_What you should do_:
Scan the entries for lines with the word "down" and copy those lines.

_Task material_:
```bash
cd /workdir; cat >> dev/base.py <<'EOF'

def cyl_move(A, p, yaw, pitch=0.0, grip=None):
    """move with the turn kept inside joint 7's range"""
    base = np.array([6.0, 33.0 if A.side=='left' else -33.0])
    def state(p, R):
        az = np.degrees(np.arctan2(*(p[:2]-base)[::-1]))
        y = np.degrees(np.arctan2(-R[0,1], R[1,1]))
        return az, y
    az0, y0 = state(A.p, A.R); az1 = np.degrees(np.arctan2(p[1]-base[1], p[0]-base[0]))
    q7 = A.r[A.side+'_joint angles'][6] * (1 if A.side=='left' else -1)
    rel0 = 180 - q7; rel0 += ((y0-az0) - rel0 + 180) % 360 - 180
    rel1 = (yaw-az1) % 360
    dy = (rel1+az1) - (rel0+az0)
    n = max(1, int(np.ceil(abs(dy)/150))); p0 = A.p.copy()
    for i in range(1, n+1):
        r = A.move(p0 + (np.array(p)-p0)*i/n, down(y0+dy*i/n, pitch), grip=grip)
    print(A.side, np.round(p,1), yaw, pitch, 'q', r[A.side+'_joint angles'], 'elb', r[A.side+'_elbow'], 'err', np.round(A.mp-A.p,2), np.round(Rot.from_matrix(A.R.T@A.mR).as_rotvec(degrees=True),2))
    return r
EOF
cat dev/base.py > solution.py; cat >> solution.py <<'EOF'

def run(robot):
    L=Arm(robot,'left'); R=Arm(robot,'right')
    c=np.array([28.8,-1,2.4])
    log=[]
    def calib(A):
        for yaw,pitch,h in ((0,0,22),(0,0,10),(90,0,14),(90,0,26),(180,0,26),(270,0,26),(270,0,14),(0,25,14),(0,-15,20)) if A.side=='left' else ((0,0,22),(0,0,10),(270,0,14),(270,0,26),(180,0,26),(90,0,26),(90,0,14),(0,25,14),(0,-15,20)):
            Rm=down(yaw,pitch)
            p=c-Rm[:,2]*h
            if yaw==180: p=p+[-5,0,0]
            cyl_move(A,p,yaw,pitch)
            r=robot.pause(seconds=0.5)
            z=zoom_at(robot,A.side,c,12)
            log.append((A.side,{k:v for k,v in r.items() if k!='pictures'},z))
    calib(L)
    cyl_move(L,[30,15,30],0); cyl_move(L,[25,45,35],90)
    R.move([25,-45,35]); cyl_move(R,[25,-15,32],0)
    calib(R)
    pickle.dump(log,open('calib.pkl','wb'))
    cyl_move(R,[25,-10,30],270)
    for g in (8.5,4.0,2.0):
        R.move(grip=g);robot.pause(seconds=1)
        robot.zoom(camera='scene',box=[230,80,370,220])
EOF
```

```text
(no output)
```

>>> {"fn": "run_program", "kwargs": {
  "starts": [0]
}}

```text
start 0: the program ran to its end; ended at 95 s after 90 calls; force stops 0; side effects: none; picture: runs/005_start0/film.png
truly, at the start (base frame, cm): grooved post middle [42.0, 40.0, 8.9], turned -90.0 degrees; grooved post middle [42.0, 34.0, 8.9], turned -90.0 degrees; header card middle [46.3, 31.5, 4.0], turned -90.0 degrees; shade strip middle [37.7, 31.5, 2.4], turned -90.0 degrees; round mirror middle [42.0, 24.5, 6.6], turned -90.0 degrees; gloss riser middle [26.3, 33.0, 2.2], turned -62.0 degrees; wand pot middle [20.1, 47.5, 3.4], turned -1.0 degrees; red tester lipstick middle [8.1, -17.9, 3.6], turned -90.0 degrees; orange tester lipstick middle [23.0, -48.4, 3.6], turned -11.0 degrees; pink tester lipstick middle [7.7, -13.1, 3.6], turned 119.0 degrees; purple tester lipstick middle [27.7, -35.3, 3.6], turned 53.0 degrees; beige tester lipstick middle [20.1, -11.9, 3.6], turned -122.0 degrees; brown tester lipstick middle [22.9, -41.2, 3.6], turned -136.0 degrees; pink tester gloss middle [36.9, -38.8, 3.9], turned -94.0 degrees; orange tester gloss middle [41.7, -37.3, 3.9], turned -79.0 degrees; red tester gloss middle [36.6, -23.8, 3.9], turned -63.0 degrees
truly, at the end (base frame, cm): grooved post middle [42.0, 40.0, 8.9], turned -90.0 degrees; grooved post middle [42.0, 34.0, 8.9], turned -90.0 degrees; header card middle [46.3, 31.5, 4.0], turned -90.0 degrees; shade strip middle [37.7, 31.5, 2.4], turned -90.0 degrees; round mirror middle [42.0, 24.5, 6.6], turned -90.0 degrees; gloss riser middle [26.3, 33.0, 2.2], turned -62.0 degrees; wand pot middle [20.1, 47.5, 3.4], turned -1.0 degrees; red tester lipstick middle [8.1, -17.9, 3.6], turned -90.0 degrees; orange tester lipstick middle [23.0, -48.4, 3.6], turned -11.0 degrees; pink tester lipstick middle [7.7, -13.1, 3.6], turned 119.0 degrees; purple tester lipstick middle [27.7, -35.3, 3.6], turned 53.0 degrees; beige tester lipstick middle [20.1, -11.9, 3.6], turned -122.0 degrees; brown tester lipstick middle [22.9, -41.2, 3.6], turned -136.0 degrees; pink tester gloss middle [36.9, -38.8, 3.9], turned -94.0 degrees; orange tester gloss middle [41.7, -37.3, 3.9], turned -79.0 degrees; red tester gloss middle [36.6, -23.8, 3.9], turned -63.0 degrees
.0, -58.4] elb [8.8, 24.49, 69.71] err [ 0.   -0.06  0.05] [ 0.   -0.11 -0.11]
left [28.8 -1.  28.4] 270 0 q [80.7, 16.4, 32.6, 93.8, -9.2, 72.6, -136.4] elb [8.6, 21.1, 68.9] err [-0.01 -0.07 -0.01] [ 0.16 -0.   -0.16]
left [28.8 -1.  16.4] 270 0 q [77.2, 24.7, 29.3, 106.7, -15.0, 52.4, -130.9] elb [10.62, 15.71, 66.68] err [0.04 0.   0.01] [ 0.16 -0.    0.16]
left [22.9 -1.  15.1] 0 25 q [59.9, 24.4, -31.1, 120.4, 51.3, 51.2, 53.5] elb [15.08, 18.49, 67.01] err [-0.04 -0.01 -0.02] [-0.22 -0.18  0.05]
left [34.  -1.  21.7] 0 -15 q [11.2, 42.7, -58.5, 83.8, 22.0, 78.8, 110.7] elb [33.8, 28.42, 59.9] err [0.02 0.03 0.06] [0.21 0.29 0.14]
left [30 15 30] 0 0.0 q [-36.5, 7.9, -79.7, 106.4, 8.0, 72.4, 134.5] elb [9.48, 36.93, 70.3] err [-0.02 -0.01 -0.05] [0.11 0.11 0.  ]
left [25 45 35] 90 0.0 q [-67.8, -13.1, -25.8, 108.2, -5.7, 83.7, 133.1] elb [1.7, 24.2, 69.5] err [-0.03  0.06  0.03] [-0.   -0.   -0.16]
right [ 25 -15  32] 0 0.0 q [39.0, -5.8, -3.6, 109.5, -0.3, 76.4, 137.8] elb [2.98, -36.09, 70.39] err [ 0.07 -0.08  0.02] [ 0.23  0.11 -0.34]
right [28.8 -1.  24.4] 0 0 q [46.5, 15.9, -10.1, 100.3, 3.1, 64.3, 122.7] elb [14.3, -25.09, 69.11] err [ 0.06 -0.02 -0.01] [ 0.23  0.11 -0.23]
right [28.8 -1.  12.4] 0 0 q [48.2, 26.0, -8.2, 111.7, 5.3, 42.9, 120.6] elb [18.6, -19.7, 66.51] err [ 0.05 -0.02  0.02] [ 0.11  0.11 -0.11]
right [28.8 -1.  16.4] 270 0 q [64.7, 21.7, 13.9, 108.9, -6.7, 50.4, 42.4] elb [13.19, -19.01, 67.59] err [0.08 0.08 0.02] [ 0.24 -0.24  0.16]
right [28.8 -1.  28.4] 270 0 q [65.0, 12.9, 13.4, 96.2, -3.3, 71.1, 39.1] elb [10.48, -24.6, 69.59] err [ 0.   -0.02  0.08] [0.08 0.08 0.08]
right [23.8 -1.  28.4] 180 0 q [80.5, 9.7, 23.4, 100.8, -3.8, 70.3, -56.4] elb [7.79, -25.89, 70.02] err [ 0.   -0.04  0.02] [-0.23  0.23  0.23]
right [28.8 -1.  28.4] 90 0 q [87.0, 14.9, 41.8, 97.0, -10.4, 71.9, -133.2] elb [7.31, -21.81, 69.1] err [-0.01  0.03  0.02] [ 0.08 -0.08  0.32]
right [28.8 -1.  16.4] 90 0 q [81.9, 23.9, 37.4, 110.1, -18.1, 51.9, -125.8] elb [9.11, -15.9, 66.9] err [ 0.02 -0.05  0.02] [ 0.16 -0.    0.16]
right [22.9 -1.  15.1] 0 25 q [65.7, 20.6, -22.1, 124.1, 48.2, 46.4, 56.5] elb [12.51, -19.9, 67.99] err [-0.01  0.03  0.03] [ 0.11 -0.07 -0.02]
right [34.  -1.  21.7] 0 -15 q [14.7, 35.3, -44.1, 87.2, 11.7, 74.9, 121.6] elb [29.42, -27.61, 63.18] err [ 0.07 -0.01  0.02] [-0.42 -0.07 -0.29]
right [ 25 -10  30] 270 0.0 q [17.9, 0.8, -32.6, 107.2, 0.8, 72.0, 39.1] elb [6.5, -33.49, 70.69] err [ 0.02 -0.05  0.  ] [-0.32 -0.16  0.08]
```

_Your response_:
        r = A.move(p0 + (np.array(p)-p0)*i/n, down(y0+dy*i/n, pitch), grip=grip)
            Rm=down(yaw,pitch)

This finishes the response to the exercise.